Selon l’Agence de presse saoudienne (SPA), les deux dirigeants ont passé en revue la coopération bilatérale et les moyens de renforcer les relations dans divers secteurs. Ils ont également échangé leurs points de vue sur les évolutions régionales et internationales, notamment sur les discussions entre Washington et Téhéran.

Le prince héritier et Donald Trump ont souligné l’importance de garantir la sécurité de la navigation maritime, de protéger les voies maritimes internationales et de soutenir les efforts visant à renforcer la sécurité et la stabilité régionales.

Par ailleurs, le ministre saoudien des Affaires étrangères, le prince Faisal ben Farhane, s’est entretenu par téléphone avec le secrétaire d’État américain Marco Rubio. Les deux responsables ont réaffirmé l’importance de poursuivre la coordination et les consultations afin de promouvoir la sécurité et la stabilité dans l’ensemble de la région, a rapporté la SPA.

Ces échanges interviennent après une nouvelle escalade entre les États-Unis et l’Iran, qui menace de compromettre les récents efforts diplomatiques visant à mettre fin à plusieurs mois d’hostilités.

La dernière crise a éclaté après que des forces iraniennes ont attaqué des pétroliers commerciaux transitant par le détroit d’Ormuz, malgré un accord de cessez-le-feu, entraînant des frappes aériennes américaines contre des cibles situées en Iran.

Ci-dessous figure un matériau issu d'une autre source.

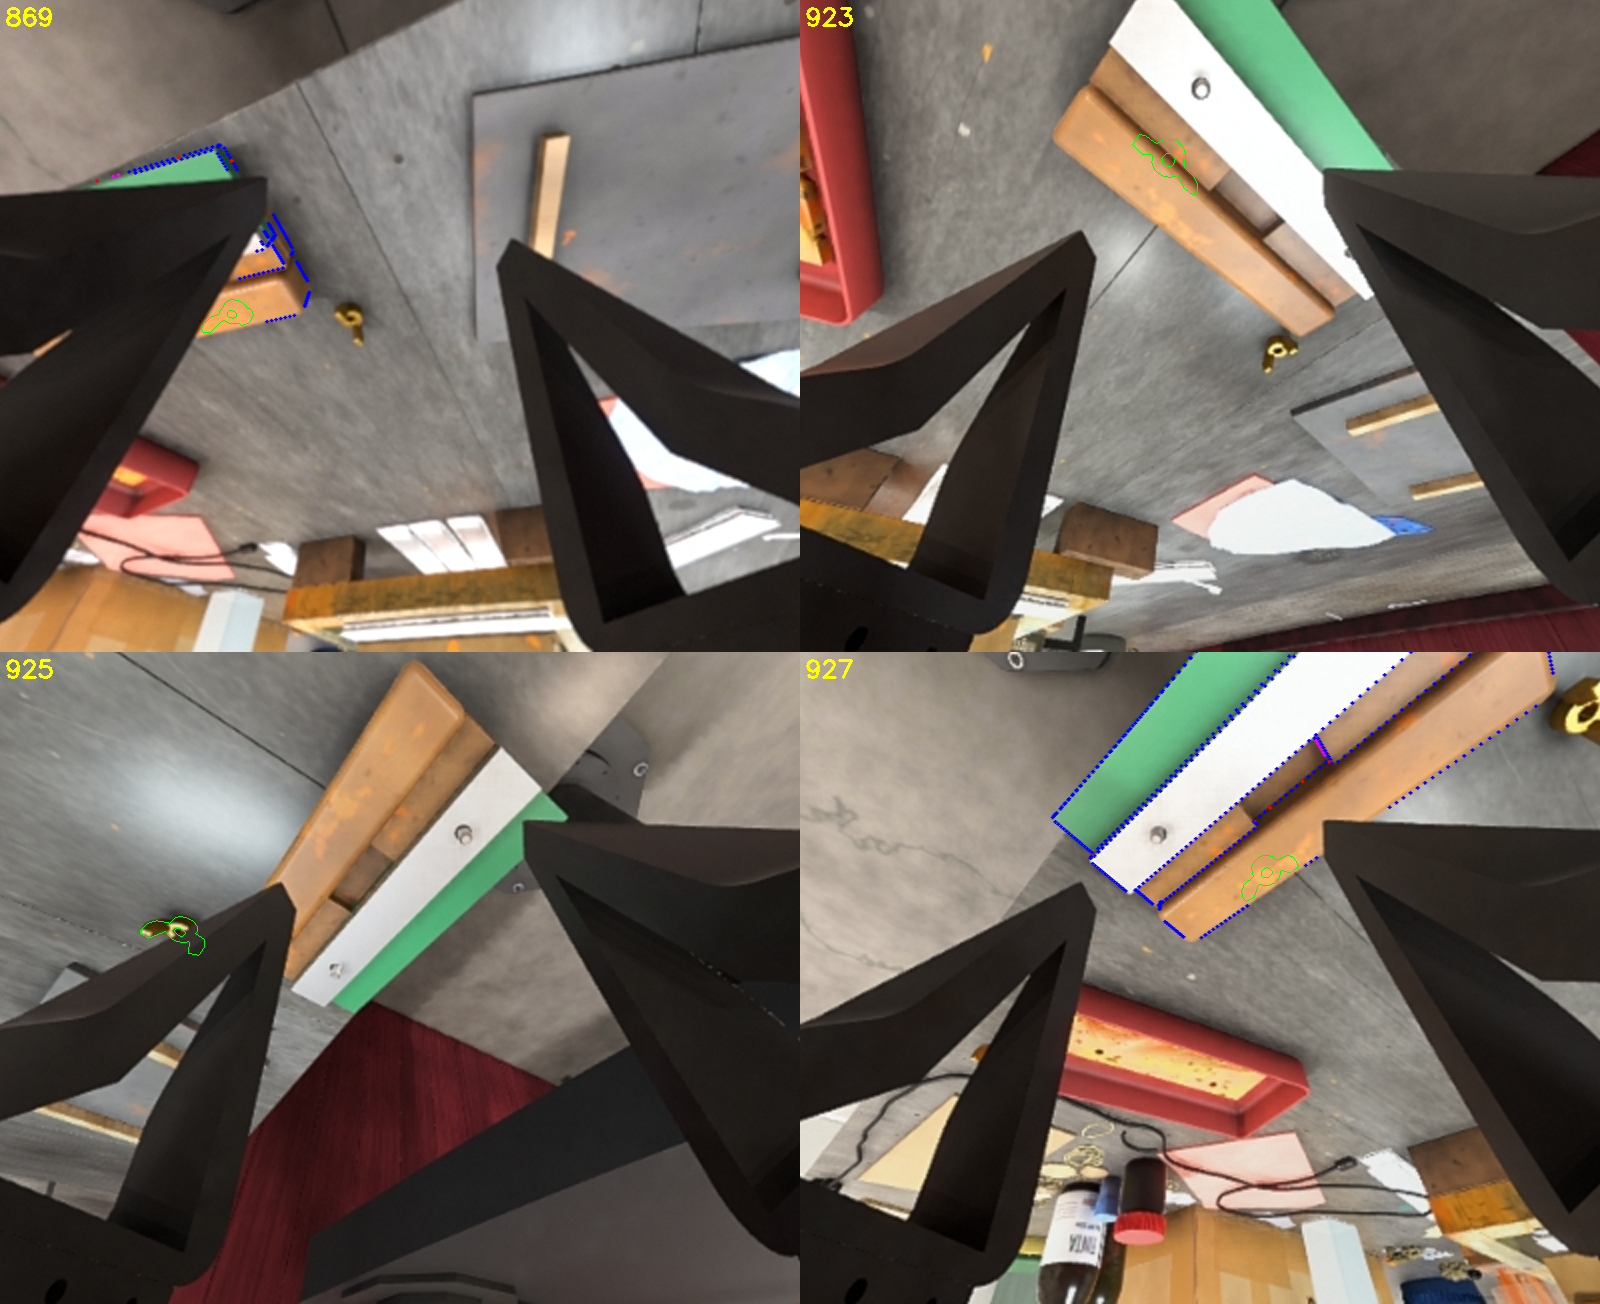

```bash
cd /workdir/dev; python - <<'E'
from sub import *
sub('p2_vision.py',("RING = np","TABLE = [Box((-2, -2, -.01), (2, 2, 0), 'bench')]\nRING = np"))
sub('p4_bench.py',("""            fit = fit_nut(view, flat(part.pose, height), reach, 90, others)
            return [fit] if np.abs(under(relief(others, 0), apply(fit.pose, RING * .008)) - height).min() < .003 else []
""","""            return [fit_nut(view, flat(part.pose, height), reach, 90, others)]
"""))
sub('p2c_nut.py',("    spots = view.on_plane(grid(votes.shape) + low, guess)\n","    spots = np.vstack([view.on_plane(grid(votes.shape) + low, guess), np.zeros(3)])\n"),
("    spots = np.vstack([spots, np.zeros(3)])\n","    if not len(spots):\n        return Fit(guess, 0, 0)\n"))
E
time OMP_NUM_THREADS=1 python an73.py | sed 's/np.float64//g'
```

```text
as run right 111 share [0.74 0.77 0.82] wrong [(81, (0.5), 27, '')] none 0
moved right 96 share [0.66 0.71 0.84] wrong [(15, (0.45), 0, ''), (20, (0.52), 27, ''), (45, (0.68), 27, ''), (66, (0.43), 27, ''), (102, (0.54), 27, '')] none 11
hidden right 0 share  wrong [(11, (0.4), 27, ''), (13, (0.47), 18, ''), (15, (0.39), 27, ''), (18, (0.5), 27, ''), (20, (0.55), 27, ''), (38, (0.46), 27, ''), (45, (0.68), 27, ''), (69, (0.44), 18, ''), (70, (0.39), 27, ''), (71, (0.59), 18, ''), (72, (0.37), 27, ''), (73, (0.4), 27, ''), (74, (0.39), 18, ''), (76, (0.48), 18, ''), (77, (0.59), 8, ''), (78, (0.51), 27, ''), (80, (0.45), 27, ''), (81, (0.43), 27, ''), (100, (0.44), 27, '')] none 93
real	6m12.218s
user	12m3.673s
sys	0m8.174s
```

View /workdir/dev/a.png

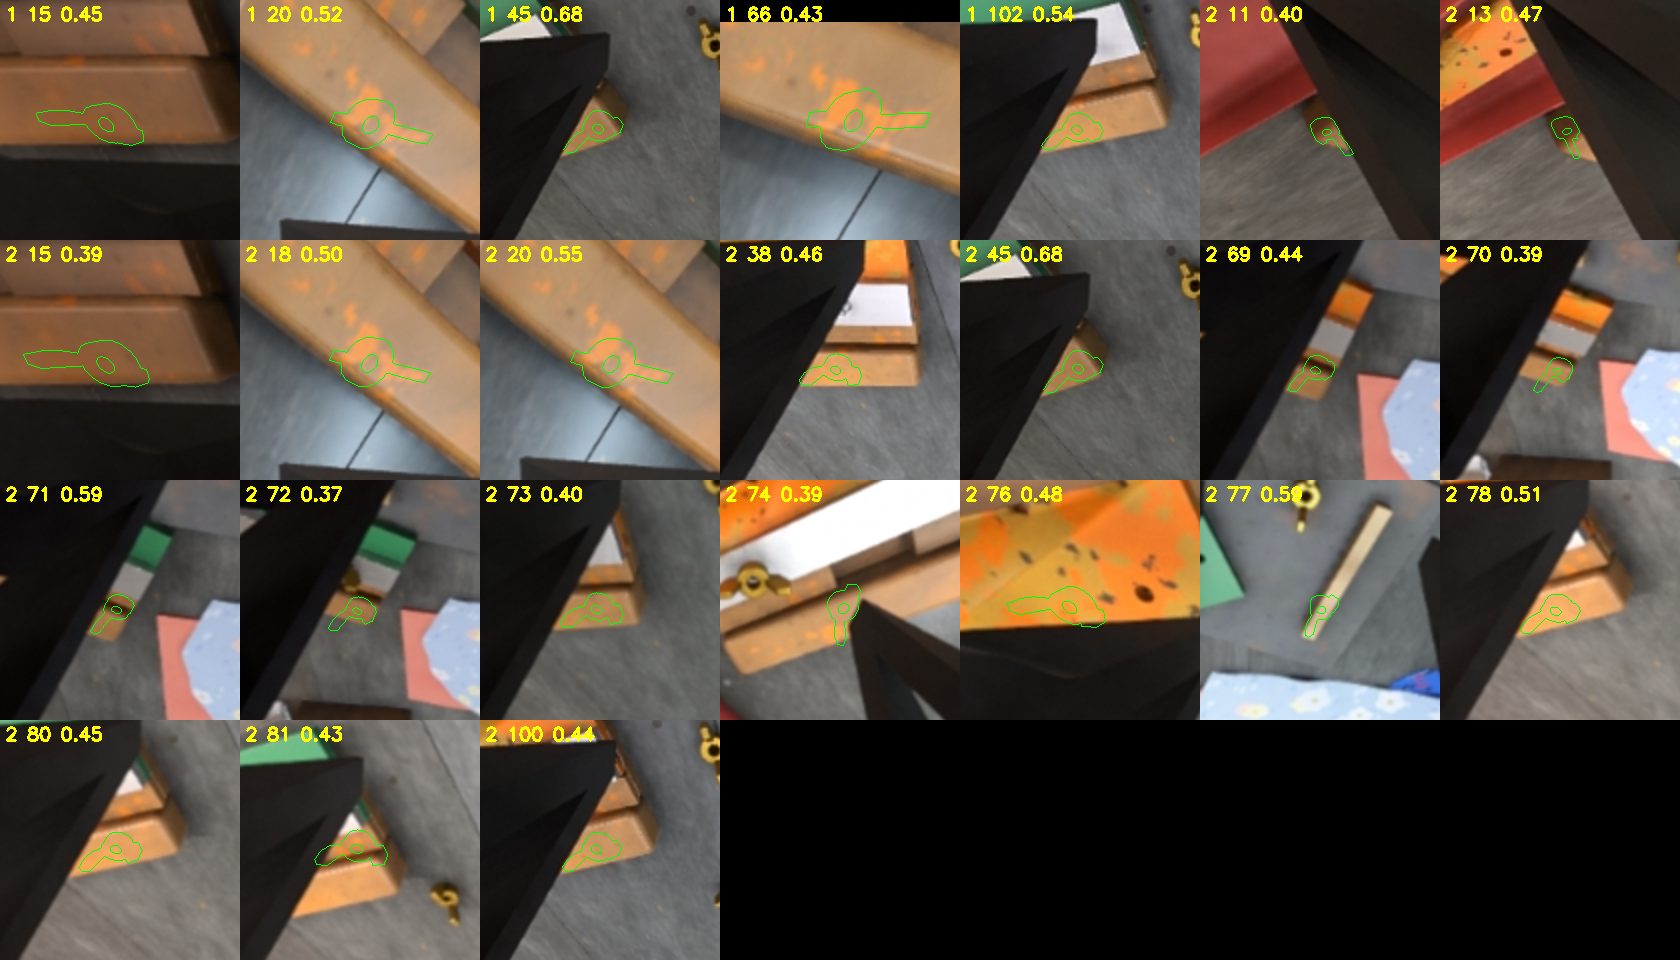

Téhéran a ensuite riposté par des attaques de missiles et de drones contre des alliés des États-Unis dans le Golfe, ravivant les craintes d’un conflit régional de plus grande ampleur.

Cette reprise des violences a intensifié les appels de la communauté internationale en faveur d’un retour des États-Unis et de l’Iran à la table des négociations.

L’Égypte et le Qatar ont exhorté les deux parties à reprendre le dialogue et à mettre en œuvre le protocole d’accord conclu plus tôt cette année comme base d’un règlement plus large, tandis que le Pakistan a appelé à la retenue et proposé de poursuivre son rôle de médiateur entre les deux pays.

Vendredi, Donald Trump a déclaré que les États-Unis avaient accepté de poursuivre les discussions avec l’Iran, tout en estimant que le cessez-le-feu était, dans les faits, caduc après les derniers échanges d’attaques.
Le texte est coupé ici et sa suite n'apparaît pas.